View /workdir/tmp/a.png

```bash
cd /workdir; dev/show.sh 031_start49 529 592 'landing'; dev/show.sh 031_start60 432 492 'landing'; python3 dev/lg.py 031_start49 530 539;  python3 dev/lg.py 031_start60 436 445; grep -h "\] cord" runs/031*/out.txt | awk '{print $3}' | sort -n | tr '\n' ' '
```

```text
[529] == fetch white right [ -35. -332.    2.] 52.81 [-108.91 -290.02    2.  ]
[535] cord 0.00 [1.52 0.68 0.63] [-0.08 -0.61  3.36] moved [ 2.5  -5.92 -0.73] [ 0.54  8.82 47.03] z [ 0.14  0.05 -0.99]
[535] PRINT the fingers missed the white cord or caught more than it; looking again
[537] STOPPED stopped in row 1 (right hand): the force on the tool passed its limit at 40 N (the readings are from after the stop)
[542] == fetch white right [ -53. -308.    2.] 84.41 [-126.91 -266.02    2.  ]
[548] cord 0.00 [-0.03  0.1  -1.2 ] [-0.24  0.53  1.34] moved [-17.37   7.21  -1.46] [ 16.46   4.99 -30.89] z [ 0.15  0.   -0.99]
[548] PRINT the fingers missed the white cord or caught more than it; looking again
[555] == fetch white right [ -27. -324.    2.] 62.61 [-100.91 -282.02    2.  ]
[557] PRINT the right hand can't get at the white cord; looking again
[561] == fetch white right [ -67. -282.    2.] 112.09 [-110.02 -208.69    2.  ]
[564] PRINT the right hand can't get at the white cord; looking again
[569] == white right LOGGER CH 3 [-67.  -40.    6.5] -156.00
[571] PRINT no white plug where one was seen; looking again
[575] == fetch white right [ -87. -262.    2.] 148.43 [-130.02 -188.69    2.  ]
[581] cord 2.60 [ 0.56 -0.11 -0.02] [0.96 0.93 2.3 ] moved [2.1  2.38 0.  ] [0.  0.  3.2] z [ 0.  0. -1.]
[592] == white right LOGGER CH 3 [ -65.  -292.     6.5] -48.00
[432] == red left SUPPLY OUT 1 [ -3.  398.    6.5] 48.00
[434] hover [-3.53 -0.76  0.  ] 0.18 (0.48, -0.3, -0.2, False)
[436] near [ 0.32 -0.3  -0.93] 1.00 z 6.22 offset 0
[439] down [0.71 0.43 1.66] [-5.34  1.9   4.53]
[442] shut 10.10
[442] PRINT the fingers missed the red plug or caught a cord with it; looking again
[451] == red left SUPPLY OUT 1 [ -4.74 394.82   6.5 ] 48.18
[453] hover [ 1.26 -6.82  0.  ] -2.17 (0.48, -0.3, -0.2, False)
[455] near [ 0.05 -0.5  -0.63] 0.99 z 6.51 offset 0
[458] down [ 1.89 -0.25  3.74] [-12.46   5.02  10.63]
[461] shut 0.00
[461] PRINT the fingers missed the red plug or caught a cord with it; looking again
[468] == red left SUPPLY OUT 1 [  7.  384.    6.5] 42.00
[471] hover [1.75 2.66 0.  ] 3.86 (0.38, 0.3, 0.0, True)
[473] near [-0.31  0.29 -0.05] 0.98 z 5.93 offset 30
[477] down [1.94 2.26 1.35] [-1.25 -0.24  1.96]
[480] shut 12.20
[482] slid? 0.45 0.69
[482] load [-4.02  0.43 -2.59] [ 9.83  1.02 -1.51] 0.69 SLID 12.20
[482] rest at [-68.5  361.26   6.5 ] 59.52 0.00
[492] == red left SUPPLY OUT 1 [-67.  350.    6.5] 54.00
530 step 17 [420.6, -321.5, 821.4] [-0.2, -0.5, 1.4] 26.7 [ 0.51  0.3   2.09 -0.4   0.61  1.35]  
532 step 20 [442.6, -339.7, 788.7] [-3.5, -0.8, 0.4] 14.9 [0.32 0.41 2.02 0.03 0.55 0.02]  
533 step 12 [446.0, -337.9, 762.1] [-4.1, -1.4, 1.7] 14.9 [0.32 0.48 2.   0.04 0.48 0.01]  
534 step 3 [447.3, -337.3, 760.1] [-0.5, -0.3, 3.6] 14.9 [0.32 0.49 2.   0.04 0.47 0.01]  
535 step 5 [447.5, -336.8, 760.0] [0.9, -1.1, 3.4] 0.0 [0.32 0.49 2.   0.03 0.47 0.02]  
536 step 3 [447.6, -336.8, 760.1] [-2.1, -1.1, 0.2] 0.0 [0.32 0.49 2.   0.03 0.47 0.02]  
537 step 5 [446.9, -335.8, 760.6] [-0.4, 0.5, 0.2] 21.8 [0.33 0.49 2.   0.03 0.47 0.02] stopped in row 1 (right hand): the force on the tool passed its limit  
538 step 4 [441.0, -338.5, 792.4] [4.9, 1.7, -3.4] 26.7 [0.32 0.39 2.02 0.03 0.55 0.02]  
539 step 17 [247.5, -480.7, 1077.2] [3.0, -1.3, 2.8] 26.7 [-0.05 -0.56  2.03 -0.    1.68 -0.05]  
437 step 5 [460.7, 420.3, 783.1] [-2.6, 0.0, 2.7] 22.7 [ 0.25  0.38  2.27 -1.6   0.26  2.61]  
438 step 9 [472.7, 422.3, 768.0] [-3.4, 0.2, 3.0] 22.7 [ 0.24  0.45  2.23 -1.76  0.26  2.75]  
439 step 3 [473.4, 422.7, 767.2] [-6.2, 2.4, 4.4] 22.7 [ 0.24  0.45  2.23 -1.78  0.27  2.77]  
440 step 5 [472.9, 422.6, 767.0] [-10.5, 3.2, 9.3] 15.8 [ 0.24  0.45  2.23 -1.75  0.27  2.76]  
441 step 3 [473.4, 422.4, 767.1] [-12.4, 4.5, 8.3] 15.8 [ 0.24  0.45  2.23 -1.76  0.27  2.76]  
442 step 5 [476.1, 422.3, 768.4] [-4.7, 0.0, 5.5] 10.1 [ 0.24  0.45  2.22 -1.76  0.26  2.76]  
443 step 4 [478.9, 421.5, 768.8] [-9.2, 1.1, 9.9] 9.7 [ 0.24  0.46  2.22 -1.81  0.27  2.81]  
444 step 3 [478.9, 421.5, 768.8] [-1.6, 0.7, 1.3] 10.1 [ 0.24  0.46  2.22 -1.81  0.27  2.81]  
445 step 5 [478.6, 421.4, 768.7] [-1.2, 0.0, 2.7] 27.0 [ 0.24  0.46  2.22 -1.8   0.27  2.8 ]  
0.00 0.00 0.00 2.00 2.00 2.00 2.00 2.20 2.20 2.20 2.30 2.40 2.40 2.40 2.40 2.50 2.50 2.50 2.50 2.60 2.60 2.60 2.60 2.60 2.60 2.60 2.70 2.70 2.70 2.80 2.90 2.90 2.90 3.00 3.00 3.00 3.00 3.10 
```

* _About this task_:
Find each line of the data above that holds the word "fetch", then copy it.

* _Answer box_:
[529] == fetch white right [ -35. -332.    2.] 52.81 [-108.91 -290.02    2.  ]
[542] == fetch white right [ -53. -308.    2.] 84.41 [-126.91 -266.02    2.  ]
[555] == fetch white right [ -27. -324.    2.] 62.61 [-100.91 -282.02    2.  ]
[561] == fetch white right [ -67. -282.    2.] 112.09 [-110.02 -208.69    2.  ]
[575] == fetch white right [ -87. -262.    2.] 148.43 [-130.02 -188.69    2.  ]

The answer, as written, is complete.